Roughly four-in-10 Calgary respondents to a recent ThinkHQ survey support the work done thus far by Calgary Mayor Jyoti Gondek.
Gondek was elected on October 18, 2021, as Calgary’s first female mayor. Since then, the newest council has handled some large files. They included a substantial property tax increase with November budget adjustments, declaring a climate emergency, loss of the Calgary Flames deal and dealing with the city’s winter homeless issue and safety on Calgary Transit.
Not to mention a lag in the handling of the Beltline protests.
The mayor received a 38 per cent approval rating in the ThinkHQ poll, compared to 53 per cent who disapprove. One in 10 are unsure how to rate the mayor’s performance.

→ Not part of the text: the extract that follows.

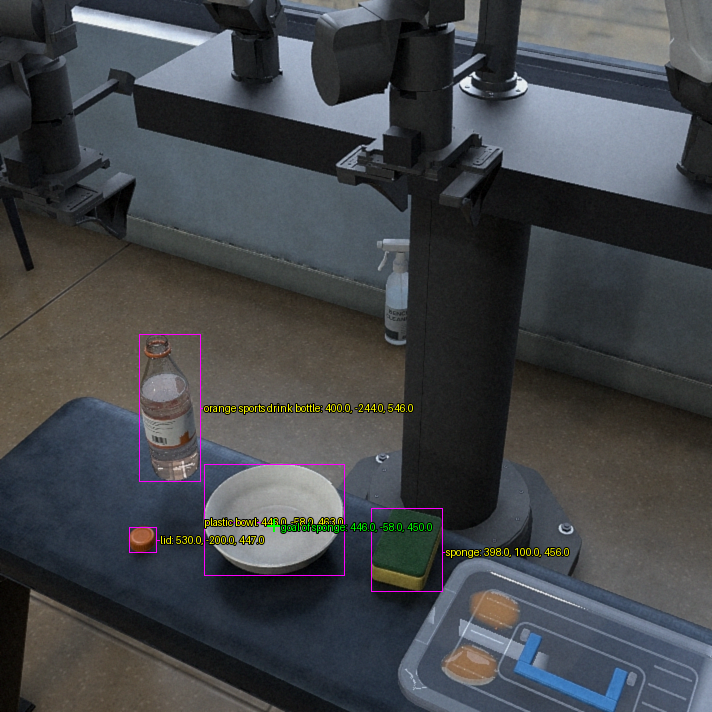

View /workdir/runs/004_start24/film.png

Mayor Gondek told media Tuesday that this was a specific data point in time.
“This is a point in time where Calgarians, including myself, have been two years into the most uncertain time of our lives, and people are feeling the pressure. They’re feeling the pressure of the economy, they’re feeling the pressure of the downturn, and I think people are frustrated,” she said.
“When people get frustrated, they look to their leaders, and they express their disappointment.”

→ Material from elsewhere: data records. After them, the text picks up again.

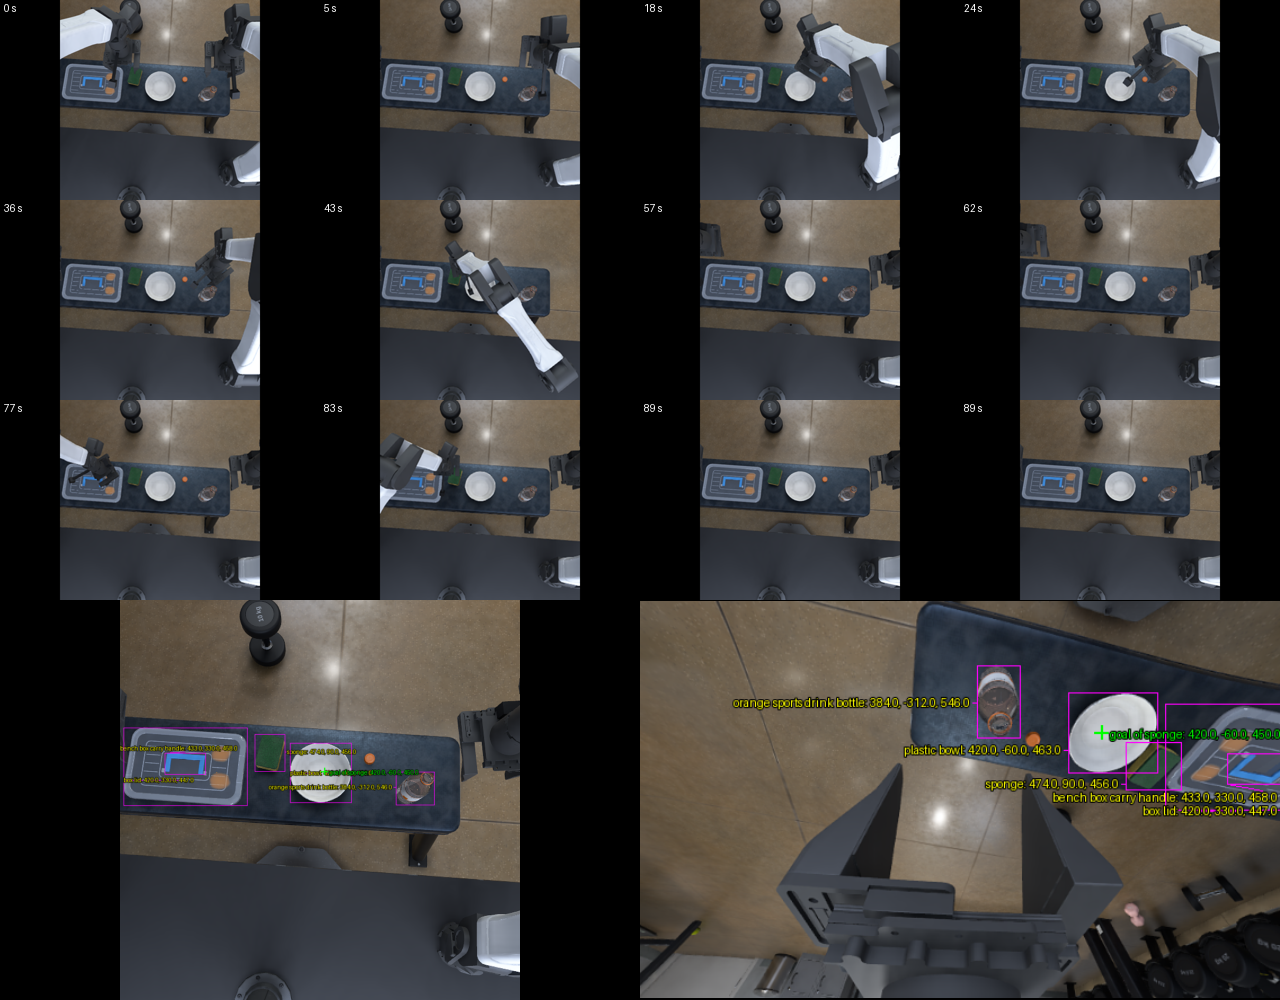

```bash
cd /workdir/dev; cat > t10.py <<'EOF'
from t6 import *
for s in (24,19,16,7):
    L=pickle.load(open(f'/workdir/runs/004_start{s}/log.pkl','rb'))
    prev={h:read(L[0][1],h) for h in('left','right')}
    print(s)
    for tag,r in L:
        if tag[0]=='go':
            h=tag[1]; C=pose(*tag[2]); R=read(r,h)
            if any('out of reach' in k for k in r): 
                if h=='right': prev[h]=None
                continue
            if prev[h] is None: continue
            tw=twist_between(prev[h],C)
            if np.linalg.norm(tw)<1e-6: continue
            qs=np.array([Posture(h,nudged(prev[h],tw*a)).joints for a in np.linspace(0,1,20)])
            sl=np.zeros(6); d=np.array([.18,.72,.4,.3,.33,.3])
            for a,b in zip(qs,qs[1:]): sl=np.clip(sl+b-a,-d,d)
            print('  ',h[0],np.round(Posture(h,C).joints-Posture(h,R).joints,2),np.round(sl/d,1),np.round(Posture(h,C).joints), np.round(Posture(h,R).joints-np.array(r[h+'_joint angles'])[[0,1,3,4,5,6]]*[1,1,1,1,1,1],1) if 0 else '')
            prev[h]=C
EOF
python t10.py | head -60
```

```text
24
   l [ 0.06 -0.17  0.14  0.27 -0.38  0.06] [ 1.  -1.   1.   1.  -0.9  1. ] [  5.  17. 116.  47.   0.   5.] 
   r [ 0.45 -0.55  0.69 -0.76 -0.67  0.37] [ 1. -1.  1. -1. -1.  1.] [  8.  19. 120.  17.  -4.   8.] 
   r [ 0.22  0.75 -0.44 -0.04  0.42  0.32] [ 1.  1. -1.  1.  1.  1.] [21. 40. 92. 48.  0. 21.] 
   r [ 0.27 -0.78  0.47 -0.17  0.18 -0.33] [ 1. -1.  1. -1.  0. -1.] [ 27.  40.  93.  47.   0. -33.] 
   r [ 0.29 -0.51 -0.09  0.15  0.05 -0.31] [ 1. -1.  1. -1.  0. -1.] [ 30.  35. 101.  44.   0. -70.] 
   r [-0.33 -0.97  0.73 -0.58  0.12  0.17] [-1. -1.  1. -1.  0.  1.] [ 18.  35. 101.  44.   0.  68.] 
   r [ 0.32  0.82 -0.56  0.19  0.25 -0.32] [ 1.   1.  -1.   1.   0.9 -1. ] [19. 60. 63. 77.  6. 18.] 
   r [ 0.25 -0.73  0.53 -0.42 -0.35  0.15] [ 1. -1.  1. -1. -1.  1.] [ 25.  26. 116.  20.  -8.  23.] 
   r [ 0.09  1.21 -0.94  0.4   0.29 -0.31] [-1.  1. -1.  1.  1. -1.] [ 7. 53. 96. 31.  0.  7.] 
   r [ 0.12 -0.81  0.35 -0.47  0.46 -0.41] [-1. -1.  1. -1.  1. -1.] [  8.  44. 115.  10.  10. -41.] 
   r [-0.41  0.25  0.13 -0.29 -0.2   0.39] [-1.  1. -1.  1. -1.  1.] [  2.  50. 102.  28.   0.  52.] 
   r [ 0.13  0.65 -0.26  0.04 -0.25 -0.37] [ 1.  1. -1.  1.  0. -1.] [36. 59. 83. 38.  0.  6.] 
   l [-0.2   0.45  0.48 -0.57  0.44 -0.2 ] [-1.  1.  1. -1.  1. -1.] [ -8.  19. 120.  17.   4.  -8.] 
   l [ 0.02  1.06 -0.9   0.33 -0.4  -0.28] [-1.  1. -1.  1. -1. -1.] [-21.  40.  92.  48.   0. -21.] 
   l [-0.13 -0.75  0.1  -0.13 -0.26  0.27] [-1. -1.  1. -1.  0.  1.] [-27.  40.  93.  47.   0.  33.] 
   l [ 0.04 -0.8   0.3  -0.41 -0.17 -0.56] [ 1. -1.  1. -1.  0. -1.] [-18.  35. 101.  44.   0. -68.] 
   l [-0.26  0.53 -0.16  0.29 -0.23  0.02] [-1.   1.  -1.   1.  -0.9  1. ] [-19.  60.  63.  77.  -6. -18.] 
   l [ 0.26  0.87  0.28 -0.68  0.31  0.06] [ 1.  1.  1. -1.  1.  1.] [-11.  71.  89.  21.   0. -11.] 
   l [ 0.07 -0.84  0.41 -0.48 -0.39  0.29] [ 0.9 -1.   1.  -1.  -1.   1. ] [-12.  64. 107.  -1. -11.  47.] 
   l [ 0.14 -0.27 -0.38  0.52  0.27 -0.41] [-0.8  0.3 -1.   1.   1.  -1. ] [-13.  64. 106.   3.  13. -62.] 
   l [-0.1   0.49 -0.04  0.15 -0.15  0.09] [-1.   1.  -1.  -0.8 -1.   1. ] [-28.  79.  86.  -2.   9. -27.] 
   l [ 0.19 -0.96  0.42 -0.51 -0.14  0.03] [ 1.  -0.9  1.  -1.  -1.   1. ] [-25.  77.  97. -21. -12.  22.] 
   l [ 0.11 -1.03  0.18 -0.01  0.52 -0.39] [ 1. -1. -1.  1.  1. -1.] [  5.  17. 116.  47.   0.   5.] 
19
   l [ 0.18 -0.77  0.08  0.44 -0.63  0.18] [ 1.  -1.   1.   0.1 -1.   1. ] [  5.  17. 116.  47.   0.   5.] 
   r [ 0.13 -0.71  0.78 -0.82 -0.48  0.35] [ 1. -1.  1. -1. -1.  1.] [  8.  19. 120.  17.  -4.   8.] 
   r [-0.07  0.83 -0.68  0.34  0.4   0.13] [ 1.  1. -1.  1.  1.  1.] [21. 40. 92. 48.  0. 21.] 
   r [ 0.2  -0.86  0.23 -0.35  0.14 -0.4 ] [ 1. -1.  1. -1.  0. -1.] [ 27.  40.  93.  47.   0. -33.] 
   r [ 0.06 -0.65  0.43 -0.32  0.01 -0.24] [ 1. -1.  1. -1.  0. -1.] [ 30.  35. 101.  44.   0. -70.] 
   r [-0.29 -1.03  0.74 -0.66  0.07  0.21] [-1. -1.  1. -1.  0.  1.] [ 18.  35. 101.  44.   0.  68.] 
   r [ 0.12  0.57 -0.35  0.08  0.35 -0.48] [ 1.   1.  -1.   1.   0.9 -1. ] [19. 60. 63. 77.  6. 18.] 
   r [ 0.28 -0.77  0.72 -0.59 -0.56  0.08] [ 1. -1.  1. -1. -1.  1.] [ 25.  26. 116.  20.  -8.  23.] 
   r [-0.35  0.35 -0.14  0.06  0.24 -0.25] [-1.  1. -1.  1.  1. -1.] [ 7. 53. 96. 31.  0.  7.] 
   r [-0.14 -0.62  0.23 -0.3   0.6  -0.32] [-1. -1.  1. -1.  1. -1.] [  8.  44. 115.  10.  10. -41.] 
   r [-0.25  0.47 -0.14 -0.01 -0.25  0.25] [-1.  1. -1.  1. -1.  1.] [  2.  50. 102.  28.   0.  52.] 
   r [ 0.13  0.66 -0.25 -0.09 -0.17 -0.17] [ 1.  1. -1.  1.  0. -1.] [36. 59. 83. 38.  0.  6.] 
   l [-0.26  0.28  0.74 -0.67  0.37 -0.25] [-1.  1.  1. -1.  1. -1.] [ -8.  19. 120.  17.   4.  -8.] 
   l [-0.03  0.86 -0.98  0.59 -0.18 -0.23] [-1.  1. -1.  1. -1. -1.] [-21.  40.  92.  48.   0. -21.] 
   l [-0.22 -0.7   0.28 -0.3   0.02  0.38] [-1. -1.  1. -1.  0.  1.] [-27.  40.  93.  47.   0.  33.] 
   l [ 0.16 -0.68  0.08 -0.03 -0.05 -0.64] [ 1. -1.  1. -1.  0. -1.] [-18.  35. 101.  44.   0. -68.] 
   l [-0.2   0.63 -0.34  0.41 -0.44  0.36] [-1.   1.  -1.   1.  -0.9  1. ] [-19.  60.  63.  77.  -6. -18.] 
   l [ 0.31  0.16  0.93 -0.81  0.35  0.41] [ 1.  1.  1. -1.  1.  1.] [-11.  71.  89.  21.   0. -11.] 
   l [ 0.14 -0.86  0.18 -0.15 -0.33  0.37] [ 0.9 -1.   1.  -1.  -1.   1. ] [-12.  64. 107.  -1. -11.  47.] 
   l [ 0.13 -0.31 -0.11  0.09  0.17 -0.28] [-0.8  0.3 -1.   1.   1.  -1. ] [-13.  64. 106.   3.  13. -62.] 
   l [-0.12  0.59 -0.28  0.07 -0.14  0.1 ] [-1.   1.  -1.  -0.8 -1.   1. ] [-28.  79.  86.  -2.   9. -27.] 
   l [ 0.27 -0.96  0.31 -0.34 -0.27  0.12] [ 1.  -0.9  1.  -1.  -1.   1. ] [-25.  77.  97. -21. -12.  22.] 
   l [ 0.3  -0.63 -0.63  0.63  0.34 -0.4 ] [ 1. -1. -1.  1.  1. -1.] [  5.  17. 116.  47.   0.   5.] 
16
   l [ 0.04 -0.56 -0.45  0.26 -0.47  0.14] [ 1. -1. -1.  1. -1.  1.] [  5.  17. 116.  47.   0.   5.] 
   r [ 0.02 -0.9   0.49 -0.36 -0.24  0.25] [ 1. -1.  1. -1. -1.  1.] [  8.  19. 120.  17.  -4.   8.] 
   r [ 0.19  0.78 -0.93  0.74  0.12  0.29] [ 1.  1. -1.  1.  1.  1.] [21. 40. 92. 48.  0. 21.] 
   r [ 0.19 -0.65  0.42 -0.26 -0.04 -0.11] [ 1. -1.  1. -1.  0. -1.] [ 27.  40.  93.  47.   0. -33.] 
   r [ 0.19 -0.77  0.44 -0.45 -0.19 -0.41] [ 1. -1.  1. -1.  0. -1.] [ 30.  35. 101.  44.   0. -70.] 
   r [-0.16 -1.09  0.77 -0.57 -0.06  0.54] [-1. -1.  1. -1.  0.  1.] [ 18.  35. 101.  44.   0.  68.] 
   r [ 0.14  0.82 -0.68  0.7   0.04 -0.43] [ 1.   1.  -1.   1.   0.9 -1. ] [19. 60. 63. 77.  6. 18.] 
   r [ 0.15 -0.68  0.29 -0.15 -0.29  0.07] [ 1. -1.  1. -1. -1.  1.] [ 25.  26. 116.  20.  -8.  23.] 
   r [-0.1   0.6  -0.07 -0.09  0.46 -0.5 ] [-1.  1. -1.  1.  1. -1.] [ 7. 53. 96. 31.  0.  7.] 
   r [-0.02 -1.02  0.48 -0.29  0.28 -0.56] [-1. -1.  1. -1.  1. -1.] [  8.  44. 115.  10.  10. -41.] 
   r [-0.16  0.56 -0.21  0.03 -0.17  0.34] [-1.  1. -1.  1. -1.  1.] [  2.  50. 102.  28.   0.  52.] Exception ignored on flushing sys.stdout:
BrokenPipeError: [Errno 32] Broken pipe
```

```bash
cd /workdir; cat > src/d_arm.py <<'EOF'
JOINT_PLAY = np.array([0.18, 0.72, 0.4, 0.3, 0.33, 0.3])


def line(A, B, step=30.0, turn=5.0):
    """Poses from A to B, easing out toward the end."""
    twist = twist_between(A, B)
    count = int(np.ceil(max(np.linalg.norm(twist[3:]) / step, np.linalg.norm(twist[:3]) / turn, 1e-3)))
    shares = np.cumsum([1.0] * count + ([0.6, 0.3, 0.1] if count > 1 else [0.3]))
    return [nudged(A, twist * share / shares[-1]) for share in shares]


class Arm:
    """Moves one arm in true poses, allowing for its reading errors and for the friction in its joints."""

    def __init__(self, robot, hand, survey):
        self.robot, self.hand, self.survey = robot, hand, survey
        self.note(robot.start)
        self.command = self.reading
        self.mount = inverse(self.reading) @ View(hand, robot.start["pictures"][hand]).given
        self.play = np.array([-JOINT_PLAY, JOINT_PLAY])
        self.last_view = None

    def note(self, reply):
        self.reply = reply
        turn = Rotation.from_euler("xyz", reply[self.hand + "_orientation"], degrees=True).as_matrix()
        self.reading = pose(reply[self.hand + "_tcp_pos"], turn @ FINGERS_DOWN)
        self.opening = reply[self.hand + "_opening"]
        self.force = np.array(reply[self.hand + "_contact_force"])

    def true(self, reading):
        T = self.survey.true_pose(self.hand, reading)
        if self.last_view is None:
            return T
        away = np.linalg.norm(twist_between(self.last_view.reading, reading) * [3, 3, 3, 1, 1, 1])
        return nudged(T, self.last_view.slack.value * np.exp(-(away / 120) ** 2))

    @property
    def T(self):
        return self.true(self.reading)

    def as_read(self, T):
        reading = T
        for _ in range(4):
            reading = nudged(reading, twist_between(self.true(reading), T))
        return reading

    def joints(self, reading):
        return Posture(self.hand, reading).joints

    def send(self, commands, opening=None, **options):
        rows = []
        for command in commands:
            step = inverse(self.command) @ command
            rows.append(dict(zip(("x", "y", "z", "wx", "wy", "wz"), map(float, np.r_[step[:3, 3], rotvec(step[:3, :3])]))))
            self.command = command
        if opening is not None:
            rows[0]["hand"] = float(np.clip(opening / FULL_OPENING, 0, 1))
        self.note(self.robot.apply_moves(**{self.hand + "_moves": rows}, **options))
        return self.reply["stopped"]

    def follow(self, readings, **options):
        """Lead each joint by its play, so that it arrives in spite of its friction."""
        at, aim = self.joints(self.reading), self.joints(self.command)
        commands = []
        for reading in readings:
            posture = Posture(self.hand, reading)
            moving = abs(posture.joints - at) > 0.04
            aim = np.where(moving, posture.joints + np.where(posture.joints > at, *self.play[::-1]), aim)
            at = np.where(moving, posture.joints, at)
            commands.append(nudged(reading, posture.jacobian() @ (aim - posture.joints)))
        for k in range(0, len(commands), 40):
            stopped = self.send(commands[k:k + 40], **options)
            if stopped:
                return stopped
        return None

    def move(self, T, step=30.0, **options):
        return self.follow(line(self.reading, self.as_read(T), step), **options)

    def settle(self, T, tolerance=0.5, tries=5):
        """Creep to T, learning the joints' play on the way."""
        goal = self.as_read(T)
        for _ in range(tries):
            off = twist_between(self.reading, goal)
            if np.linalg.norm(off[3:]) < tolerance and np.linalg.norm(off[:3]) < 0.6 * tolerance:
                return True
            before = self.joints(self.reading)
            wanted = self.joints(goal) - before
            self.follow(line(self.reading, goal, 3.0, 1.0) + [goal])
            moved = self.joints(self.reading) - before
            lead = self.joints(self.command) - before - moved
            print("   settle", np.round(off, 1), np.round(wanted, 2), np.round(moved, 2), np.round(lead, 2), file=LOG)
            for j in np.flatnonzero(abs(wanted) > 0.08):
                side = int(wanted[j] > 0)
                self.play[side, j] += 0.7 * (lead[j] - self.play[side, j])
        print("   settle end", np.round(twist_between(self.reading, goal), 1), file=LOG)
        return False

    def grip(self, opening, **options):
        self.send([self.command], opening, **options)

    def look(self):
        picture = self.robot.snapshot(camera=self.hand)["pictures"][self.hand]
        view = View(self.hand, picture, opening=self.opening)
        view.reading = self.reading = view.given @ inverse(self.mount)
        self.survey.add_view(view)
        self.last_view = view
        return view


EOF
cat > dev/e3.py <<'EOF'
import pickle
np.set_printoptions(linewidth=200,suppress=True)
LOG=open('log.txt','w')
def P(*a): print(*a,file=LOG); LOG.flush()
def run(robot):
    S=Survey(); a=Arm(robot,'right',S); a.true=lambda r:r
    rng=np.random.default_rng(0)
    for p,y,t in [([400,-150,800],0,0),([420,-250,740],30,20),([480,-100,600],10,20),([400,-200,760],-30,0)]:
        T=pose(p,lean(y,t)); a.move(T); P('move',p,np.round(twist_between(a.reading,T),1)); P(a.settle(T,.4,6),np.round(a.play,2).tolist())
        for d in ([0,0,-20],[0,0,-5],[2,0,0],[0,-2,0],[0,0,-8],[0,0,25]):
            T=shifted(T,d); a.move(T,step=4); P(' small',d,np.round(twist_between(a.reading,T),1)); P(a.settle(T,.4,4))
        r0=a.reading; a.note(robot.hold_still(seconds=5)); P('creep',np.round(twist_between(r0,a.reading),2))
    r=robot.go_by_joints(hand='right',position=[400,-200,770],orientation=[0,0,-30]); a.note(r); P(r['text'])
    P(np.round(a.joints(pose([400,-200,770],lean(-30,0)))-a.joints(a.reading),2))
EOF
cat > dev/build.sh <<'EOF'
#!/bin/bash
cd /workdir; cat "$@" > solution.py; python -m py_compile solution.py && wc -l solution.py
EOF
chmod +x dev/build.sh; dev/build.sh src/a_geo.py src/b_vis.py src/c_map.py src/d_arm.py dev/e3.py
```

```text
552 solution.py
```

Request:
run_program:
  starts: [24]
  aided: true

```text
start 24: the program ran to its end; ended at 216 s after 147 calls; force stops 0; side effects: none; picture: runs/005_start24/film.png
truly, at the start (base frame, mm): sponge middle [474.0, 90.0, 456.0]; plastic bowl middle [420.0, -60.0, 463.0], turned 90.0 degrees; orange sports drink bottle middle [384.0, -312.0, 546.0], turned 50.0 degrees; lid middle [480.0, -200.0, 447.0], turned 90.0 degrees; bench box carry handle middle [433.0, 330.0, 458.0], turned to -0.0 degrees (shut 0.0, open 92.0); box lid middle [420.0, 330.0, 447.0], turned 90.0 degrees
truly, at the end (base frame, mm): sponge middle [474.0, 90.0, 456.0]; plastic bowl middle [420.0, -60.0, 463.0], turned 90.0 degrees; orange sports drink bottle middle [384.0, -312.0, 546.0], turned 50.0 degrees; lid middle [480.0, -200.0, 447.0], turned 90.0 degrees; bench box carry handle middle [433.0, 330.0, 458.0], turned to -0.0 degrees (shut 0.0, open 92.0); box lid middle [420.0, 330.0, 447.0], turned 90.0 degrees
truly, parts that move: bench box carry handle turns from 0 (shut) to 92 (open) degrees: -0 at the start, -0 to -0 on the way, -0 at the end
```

Gondek also said that if she wanted to win at a popularity contest, she would have sat and done nothing to start her term.
“I didn’t do that, because we were elected as a council with a specific mandate to do a lot of heavy work,” she said.
Comparisons to previous mayors
According to ThinkHQ president Marc Henry, the results are unusually low for a mayor this early in the first term. He pointed to prior mayor Naheed Nenshi being in the mid-eighties, while previous mayor Dave Bronconnier was in the seventies.
“The first five months of Gondek’s administration have been eventful, but perhaps not in the way a new mayor would want,” Henry said.
“The arena deal fell apart with the Flames, protests in the Beltline, a ~4% tax increase when it was supposed to be zero, etc. There are certainly circumstances outside of the mayor’s control, but others are entirely of her own making.”
Mayor Gondek said it’s also nice to have reference points like previous mayors.
“But this is not 20 years ago. It’s not 10, 11 years ago, it’s not even two years ago,” she said.
“Would I be happier if we weren’t in a pandemic and the economy was great, yeah, I’d be much happier. That’d be fantastic. But that’s not the circumstances that I ran under.”
Of the interviewed respondents, 45 per cent said they approved of their councillors’ performance. Thirty-one per cent said they disapproved.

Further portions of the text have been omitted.